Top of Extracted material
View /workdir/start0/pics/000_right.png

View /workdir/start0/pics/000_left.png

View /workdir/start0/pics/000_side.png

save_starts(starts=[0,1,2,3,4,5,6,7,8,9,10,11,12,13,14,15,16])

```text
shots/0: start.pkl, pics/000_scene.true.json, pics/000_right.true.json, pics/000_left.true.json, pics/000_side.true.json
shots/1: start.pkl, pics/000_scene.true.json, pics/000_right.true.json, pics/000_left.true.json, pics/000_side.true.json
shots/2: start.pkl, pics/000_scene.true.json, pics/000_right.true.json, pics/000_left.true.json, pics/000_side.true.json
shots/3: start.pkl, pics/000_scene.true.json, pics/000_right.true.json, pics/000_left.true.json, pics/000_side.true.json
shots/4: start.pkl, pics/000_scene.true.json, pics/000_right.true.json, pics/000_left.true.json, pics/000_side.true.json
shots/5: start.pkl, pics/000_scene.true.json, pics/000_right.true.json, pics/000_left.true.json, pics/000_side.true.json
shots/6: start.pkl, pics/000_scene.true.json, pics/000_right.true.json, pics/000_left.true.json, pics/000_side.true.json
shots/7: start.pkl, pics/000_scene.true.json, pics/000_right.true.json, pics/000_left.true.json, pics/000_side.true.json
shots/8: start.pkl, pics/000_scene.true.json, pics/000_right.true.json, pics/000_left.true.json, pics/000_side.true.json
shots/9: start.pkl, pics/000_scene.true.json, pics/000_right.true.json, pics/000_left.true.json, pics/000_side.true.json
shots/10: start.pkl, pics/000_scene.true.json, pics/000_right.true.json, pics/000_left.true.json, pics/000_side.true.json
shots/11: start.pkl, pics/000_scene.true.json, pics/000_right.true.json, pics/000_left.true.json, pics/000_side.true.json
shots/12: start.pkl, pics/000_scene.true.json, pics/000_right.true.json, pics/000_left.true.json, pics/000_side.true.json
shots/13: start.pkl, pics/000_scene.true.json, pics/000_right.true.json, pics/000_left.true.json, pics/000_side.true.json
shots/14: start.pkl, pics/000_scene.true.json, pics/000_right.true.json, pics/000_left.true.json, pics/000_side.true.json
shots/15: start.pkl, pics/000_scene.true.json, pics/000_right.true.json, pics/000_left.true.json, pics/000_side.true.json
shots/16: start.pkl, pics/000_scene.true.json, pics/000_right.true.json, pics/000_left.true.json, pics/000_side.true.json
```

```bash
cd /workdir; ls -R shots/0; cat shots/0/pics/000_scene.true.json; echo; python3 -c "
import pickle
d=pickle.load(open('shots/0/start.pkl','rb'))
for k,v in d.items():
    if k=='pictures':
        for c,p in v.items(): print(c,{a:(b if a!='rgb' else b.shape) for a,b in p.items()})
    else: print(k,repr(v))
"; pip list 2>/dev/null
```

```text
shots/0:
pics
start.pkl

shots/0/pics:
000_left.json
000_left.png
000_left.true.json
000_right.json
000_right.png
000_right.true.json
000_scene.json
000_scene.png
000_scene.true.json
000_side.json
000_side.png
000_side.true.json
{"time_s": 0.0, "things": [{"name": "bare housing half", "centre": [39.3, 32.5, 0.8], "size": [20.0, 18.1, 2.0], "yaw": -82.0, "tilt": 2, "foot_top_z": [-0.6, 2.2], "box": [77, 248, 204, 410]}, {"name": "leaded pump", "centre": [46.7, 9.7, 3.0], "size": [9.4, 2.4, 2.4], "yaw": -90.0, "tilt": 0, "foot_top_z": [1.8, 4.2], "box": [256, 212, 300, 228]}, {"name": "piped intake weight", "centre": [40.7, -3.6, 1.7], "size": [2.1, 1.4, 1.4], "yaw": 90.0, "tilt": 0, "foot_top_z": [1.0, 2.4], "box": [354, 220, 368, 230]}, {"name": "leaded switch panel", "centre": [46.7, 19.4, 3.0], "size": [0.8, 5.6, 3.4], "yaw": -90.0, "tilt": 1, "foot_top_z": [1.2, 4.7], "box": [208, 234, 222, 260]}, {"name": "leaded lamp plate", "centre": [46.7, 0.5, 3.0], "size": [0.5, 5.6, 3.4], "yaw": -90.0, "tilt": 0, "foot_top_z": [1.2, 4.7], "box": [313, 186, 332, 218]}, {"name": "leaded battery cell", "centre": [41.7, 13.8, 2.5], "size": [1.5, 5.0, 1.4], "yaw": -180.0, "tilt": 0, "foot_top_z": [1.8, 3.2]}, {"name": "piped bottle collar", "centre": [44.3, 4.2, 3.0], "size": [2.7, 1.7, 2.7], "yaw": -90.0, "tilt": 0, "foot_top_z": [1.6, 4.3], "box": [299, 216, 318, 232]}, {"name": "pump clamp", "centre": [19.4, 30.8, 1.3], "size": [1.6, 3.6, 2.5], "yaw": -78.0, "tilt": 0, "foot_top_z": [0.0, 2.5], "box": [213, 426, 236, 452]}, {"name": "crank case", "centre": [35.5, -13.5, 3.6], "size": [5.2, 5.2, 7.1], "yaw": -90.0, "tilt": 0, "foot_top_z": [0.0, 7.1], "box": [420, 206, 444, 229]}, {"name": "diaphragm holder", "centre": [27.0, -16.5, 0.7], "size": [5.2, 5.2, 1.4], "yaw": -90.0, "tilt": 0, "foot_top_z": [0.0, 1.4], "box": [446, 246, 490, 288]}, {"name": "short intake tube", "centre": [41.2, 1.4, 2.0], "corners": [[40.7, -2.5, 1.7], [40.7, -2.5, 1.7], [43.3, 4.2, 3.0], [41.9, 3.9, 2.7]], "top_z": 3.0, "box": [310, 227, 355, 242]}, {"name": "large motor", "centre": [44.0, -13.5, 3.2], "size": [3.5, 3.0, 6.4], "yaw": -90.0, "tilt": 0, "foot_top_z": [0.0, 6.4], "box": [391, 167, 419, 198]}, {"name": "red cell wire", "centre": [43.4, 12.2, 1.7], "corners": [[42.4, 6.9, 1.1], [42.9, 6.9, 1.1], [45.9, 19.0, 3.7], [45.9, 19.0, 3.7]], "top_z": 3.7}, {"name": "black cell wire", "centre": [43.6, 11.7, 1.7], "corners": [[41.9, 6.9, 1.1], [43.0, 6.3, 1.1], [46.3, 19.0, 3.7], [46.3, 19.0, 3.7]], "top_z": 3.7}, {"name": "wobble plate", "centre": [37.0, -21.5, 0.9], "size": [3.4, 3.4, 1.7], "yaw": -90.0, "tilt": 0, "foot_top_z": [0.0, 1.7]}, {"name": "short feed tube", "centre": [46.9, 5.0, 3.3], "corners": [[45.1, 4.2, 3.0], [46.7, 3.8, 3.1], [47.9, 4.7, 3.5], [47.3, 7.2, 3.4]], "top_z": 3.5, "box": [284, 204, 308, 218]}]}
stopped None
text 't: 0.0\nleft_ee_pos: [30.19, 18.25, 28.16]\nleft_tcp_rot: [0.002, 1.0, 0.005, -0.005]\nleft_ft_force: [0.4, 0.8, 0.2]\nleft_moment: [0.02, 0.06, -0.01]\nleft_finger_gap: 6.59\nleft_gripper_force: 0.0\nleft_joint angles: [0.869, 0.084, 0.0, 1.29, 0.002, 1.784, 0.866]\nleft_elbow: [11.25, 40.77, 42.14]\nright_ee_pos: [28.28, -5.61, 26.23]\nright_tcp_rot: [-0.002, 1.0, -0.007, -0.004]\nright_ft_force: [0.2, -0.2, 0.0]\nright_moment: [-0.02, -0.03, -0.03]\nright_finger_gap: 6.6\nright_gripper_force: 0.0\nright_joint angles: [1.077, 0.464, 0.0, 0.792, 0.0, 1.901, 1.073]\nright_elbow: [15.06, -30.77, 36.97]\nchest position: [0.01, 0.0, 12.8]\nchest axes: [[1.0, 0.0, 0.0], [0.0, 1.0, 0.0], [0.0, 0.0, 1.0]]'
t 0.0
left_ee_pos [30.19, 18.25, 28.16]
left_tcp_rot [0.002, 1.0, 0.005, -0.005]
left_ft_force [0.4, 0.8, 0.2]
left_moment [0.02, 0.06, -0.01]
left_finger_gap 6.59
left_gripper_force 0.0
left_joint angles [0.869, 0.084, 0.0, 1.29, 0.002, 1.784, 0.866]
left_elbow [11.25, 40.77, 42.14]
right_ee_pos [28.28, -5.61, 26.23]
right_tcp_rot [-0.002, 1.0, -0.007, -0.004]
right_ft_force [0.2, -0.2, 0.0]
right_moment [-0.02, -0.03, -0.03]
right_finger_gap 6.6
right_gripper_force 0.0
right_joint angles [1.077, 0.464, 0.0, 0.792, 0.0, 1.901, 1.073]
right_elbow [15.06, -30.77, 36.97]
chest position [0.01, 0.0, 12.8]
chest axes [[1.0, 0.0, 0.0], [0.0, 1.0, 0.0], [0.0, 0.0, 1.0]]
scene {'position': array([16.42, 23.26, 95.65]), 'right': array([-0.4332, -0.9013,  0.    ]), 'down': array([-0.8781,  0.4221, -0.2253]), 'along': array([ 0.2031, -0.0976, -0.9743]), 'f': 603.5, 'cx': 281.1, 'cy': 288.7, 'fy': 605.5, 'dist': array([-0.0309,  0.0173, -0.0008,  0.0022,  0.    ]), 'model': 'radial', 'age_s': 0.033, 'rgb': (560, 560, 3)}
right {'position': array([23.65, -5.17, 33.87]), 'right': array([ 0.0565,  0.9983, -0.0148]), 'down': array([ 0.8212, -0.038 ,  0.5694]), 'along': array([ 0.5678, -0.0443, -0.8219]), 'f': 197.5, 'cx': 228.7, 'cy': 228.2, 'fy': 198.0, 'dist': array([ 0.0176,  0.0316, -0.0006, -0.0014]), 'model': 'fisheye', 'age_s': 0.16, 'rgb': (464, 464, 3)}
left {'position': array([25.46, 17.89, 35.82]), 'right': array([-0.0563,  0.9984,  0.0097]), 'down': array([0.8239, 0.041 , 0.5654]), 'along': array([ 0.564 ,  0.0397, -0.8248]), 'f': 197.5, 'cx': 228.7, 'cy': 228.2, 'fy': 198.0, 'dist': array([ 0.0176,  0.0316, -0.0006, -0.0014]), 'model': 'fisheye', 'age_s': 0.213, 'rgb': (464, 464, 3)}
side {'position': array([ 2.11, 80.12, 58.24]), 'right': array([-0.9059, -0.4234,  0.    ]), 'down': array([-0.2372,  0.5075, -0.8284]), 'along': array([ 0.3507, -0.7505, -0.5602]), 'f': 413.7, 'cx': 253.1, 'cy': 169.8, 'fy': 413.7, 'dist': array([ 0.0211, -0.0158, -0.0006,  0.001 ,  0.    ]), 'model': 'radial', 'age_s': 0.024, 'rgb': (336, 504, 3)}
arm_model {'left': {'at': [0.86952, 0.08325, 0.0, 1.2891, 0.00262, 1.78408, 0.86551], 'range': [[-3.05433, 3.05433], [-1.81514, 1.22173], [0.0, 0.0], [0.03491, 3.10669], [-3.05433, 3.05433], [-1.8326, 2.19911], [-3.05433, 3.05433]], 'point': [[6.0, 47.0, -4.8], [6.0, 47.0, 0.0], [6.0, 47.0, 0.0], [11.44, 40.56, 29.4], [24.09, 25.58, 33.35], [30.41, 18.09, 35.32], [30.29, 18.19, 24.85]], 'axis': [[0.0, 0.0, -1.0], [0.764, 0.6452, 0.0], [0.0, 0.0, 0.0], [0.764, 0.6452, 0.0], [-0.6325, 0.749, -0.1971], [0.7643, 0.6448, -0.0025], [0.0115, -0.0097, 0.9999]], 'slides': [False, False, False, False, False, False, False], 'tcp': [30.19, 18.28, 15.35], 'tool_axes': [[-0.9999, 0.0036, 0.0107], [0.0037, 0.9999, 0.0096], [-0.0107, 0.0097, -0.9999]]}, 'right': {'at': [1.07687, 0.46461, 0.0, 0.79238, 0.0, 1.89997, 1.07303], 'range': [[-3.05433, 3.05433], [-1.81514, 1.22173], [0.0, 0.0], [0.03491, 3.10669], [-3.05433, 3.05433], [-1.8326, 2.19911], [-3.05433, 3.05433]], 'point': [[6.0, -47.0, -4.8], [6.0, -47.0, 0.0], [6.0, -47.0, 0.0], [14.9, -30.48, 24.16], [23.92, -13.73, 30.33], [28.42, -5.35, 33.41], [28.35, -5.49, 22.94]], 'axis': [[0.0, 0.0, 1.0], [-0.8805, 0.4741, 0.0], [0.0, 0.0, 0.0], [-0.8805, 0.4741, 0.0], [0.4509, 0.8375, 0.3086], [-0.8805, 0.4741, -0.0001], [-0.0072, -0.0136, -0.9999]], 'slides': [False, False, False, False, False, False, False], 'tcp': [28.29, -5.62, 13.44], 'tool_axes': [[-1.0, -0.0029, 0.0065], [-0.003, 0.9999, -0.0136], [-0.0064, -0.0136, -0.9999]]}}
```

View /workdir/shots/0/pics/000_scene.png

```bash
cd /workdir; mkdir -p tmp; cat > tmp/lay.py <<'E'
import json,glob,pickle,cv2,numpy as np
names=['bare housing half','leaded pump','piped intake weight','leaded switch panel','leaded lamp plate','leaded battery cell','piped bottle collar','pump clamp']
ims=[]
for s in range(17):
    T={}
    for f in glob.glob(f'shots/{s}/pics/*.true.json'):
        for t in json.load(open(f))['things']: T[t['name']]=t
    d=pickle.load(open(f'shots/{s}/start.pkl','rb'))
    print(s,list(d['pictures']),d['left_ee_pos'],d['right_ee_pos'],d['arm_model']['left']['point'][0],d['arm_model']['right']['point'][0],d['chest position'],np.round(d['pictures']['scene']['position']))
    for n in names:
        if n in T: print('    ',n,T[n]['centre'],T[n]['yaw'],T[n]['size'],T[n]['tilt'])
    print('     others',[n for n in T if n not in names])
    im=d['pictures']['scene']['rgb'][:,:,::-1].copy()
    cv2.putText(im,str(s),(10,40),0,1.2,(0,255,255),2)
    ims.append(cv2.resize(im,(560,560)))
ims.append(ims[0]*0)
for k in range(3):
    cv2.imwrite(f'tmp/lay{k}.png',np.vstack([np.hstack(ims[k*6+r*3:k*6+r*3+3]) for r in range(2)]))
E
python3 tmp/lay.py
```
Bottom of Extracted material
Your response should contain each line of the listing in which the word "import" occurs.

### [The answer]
import pickle
import json,glob,pickle,cv2,numpy as np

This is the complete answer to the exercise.